Wikipedia wrote: There are two etymological dictionaries of Afroasiatic, one by Christopher Ehret, and one by Vladimir Orel and Olga Stolbova. The two dictionaries disagree on almost everything.[56] The following table contains the thirty roots or so (out of thousands) that represent a fragile consensus of present research:

[...]
The table contains only thirty vocabulary items, none of them attested in every brach of the family and most attested in less than half, and all with reconstructed proto-forms that look like this: *(ʔa-)bVr - "bull". Honestly, maybe I'm being too harsh, but that seems like something you'd see from an Altaicist.

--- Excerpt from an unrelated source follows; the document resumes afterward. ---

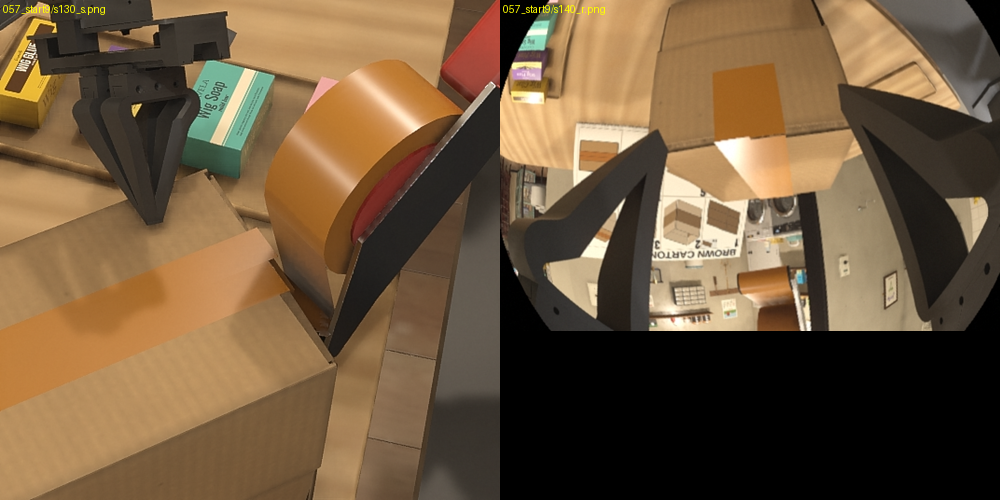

The last red flag for me is that the family as we know it today was apparently first codified by Greenberg, whose track-record for the rest of the languages of Africa is bad, to say the least. Of his other two major proposals, Niger-Congo and Nilo-Saharan, the first is known to be dubious in scope, while the latter is generally regarded as more-or-less bullshit. Of course, proposals linking Amazigh with Semitic, and sometimes with Cushitic or Egyptian, do predate Greenberg's involvement, but I can't help but notice his prominent role in the current understanding of the family.

I've also heard mumblings at various points that the inclusion of Cushitic and, especially, Omotic is suspect, with the Amazigh-Egyptian-Semitic grouping being more confident, but I'm not sure what to make of these claims.

Anyway, I suppose my point boils down to this: the Afroasiatic proposal is an extraordinary claim, and I have yet to see extraordinary evidence. That doesn't mean it isn't out there! Again, I am very much a novice. So I'm curious, to anyone here who is more familiar with the AA family, what is the evidence, anyway? What should the non-expert do to convince themselves that the AA family has any more validity than other initially plausible looking macro-proposals like Altaic?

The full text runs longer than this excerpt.